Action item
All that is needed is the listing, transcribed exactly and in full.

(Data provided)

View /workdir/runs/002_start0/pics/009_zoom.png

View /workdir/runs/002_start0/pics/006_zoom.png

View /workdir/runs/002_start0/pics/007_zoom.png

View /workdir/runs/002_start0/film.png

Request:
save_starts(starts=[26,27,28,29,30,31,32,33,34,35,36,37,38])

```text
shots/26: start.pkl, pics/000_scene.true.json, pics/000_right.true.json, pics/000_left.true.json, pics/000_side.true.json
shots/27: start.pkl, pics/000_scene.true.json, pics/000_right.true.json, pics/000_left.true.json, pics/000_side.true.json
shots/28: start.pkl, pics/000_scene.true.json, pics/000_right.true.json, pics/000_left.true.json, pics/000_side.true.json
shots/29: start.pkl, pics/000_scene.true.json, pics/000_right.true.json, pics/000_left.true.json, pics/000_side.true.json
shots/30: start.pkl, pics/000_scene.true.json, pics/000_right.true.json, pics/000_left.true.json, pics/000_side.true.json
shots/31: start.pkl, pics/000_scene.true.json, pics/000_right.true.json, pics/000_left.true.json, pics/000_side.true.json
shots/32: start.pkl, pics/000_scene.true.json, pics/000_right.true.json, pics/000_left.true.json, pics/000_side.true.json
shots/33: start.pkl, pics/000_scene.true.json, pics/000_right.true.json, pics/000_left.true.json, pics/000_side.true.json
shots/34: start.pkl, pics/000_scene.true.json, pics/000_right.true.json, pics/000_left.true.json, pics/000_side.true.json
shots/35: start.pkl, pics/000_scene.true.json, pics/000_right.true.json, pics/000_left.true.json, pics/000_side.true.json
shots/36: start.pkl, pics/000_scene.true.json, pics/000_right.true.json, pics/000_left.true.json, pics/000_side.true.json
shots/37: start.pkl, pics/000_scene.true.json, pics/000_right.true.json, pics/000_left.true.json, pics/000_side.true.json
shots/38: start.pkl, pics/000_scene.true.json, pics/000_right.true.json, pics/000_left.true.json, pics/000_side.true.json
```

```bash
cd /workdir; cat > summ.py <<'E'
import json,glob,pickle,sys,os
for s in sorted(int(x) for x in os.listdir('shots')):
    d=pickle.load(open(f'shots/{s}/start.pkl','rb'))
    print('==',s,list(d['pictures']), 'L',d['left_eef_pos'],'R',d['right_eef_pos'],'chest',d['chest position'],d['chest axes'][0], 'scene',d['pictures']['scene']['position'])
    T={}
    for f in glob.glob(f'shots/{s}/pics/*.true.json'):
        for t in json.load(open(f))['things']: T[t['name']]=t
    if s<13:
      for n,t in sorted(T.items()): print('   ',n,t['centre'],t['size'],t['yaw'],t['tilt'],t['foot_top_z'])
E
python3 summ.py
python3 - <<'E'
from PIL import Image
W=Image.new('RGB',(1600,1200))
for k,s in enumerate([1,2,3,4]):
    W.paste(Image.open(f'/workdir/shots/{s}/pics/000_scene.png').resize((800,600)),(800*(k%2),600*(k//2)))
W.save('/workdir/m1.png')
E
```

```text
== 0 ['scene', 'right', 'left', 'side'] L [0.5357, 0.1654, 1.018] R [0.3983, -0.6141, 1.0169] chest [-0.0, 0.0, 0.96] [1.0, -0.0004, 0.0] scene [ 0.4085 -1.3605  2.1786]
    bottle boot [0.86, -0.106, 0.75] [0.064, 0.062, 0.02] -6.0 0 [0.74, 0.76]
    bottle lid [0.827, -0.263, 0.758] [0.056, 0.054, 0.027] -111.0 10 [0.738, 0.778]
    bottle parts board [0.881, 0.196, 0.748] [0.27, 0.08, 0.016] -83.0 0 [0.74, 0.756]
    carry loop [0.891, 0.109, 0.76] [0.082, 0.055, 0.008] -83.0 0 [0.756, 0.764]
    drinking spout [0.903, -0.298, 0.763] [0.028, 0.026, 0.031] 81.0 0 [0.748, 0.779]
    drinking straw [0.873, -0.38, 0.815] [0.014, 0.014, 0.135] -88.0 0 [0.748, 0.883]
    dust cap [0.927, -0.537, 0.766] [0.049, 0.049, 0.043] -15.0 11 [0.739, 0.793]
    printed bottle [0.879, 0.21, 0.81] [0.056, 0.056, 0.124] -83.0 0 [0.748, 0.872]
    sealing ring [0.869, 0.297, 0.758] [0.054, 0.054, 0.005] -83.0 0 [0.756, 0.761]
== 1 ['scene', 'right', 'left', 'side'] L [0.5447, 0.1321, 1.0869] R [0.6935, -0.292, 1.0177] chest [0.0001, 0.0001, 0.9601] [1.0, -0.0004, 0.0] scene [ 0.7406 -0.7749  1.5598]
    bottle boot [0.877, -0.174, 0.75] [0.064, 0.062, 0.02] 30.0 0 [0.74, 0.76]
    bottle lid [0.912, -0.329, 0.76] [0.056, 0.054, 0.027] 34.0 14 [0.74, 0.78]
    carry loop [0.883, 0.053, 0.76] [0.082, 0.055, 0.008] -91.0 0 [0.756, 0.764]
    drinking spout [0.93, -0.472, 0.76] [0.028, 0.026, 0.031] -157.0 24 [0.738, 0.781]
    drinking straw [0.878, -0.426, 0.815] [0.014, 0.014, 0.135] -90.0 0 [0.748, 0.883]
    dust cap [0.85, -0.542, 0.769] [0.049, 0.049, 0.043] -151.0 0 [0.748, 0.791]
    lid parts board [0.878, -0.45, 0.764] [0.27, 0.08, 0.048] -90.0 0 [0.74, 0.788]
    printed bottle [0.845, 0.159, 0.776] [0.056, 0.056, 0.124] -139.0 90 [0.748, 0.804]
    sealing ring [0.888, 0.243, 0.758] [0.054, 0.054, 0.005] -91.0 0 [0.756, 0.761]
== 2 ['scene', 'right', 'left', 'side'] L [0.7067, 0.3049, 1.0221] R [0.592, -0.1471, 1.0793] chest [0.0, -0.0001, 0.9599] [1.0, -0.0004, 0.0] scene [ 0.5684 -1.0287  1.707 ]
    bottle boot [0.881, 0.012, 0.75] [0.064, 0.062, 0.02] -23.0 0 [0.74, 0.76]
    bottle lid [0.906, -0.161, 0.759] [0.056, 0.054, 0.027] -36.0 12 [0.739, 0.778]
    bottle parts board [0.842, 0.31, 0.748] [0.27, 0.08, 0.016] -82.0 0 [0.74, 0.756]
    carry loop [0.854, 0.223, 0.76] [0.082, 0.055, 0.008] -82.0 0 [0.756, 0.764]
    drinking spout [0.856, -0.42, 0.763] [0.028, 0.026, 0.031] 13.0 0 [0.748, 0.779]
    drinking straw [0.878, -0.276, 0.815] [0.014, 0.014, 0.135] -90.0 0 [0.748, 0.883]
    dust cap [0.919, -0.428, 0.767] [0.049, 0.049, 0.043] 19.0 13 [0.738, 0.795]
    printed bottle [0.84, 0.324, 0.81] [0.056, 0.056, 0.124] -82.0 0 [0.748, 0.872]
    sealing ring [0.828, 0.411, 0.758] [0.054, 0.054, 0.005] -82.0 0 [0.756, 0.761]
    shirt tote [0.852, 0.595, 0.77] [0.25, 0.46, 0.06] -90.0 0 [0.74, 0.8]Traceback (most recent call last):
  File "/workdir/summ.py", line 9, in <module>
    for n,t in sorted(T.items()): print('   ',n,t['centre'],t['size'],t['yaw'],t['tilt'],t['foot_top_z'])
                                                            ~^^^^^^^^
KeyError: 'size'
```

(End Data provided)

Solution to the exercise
View /workdir/runs/002_start0/pics/009_zoom.png

View /workdir/runs/002_start0/pics/006_zoom.png

View /workdir/runs/002_start0/pics/007_zoom.png

View /workdir/runs/002_start0/film.png

Request:
save_starts(starts=[26,27,28,29,30,31,32,33,34,35,36,37,38])

```text
shots/26: start.pkl, pics/000_scene.true.json, pics/000_right.true.json, pics/000_left.true.json, pics/000_side.true.json
shots/27: start.pkl, pics/000_scene.true.json, pics/000_right.true.json, pics/000_left.true.json, pics/000_side.true.json
shots/28: start.pkl, pics/000_scene.true.json, pics/000_right.true.json, pics/000_left.true.json, pics/000_side.true.json
shots/29: start.pkl, pics/000_scene.true.json, pics/000_right.true.json, pics/000_left.true.json, pics/000_side.true.json
shots/30: start.pkl, pics/000_scene.true.json, pics/000_right.true.json, pics/000_left.true.json, pics/000_side.true.json
shots/31: start.pkl, pics/000_scene.true.json, pics/000_right.true.json, pics/000_left.true.json, pics/000_side.true.json
shots/32: start.pkl, pics/000_scene.true.json, pics/000_right.true.json, pics/000_left.true.json, pics/000_side.true.json
shots/33: start.pkl, pics/000_scene.true.json, pics/000_right.true.json, pics/000_left.true.json, pics/000_side.true.json
shots/34: start.pkl, pics/000_scene.true.json, pics/000_right.true.json, pics/000_left.true.json, pics/000_side.true.json
shots/35: start.pkl, pics/000_scene.true.json, pics/000_right.true.json, pics/000_left.true.json, pics/000_side.true.json
shots/36: start.pkl, pics/000_scene.true.json, pics/000_right.true.json, pics/000_left.true.json, pics/000_side.true.json
shots/37: start.pkl, pics/000_scene.true.json, pics/000_right.true.json, pics/000_left.true.json, pics/000_side.true.json
shots/38: start.pkl, pics/000_scene.true.json, pics/000_right.true.json, pics/000_left.true.json, pics/000_side.true.json
```

```bash
cd /workdir; cat > summ.py <<'E'
import json,glob,pickle,sys,os
for s in sorted(int(x) for x in os.listdir('shots')):
    d=pickle.load(open(f'shots/{s}/start.pkl','rb'))
    print('==',s,list(d['pictures']), 'L',d['left_eef_pos'],'R',d['right_eef_pos'],'chest',d['chest position'],d['chest axes'][0], 'scene',d['pictures']['scene']['position'])
    T={}
    for f in glob.glob(f'shots/{s}/pics/*.true.json'):
        for t in json.load(open(f))['things']: T[t['name']]=t
    if s<13:
      for n,t in sorted(T.items()): print('   ',n,t['centre'],t['size'],t['yaw'],t['tilt'],t['foot_top_z'])
E
python3 summ.py
python3 - <<'E'
from PIL import Image
W=Image.new('RGB',(1600,1200))
for k,s in enumerate([1,2,3,4]):
    W.paste(Image.open(f'/workdir/shots/{s}/pics/000_scene.png').resize((800,600)),(800*(k%2),600*(k//2)))
W.save('/workdir/m1.png')
E
```

```text
== 0 ['scene', 'right', 'left', 'side'] L [0.5357, 0.1654, 1.018] R [0.3983, -0.6141, 1.0169] chest [-0.0, 0.0, 0.96] [1.0, -0.0004, 0.0] scene [ 0.4085 -1.3605  2.1786]
    bottle boot [0.86, -0.106, 0.75] [0.064, 0.062, 0.02] -6.0 0 [0.74, 0.76]
    bottle lid [0.827, -0.263, 0.758] [0.056, 0.054, 0.027] -111.0 10 [0.738, 0.778]
    bottle parts board [0.881, 0.196, 0.748] [0.27, 0.08, 0.016] -83.0 0 [0.74, 0.756]
    carry loop [0.891, 0.109, 0.76] [0.082, 0.055, 0.008] -83.0 0 [0.756, 0.764]
    drinking spout [0.903, -0.298, 0.763] [0.028, 0.026, 0.031] 81.0 0 [0.748, 0.779]
    drinking straw [0.873, -0.38, 0.815] [0.014, 0.014, 0.135] -88.0 0 [0.748, 0.883]
    dust cap [0.927, -0.537, 0.766] [0.049, 0.049, 0.043] -15.0 11 [0.739, 0.793]
    printed bottle [0.879, 0.21, 0.81] [0.056, 0.056, 0.124] -83.0 0 [0.748, 0.872]
    sealing ring [0.869, 0.297, 0.758] [0.054, 0.054, 0.005] -83.0 0 [0.756, 0.761]
== 1 ['scene', 'right', 'left', 'side'] L [0.5447, 0.1321, 1.0869] R [0.6935, -0.292, 1.0177] chest [0.0001, 0.0001, 0.9601] [1.0, -0.0004, 0.0] scene [ 0.7406 -0.7749  1.5598]
    bottle boot [0.877, -0.174, 0.75] [0.064, 0.062, 0.02] 30.0 0 [0.74, 0.76]
    bottle lid [0.912, -0.329, 0.76] [0.056, 0.054, 0.027] 34.0 14 [0.74, 0.78]
    carry loop [0.883, 0.053, 0.76] [0.082, 0.055, 0.008] -91.0 0 [0.756, 0.764]
    drinking spout [0.93, -0.472, 0.76] [0.028, 0.026, 0.031] -157.0 24 [0.738, 0.781]
    drinking straw [0.878, -0.426, 0.815] [0.014, 0.014, 0.135] -90.0 0 [0.748, 0.883]
    dust cap [0.85, -0.542, 0.769] [0.049, 0.049, 0.043] -151.0 0 [0.748, 0.791]
    lid parts board [0.878, -0.45, 0.764] [0.27, 0.08, 0.048] -90.0 0 [0.74, 0.788]
    printed bottle [0.845, 0.159, 0.776] [0.056, 0.056, 0.124] -139.0 90 [0.748, 0.804]
    sealing ring [0.888, 0.243, 0.758] [0.054, 0.054, 0.005] -91.0 0 [0.756, 0.761]
== 2 ['scene', 'right', 'left', 'side'] L [0.7067, 0.3049, 1.0221] R [0.592, -0.1471, 1.0793] chest [0.0, -0.0001, 0.9599] [1.0, -0.0004, 0.0] scene [ 0.5684 -1.0287  1.707 ]
    bottle boot [0.881, 0.012, 0.75] [0.064, 0.062, 0.02] -23.0 0 [0.74, 0.76]
    bottle lid [0.906, -0.161, 0.759] [0.056, 0.054, 0.027] -36.0 12 [0.739, 0.778]
    bottle parts board [0.842, 0.31, 0.748] [0.27, 0.08, 0.016] -82.0 0 [0.74, 0.756]
    carry loop [0.854, 0.223, 0.76] [0.082, 0.055, 0.008] -82.0 0 [0.756, 0.764]
    drinking spout [0.856, -0.42, 0.763] [0.028, 0.026, 0.031] 13.0 0 [0.748, 0.779]
    drinking straw [0.878, -0.276, 0.815] [0.014, 0.014, 0.135] -90.0 0 [0.748, 0.883]
    dust cap [0.919, -0.428, 0.767] [0.049, 0.049, 0.043] 19.0 13 [0.738, 0.795]
    printed bottle [0.84, 0.324, 0.81] [0.056, 0.056, 0.124] -82.0 0 [0.748, 0.872]
    sealing ring [0.828, 0.411, 0.758] [0.054, 0.054, 0.005] -82.0 0 [0.756, 0.761]
    shirt tote [0.852, 0.595, 0.77] [0.25, 0.46, 0.06] -90.0 0 [0.74, 0.8]Traceback (most recent call last):
  File "/workdir/summ.py", line 9, in <module>
    for n,t in sorted(T.items()): print('   ',n,t['centre'],t['size'],t['yaw'],t['tilt'],t['foot_top_z'])
                                                            ~^^^^^^^^
KeyError: 'size'
```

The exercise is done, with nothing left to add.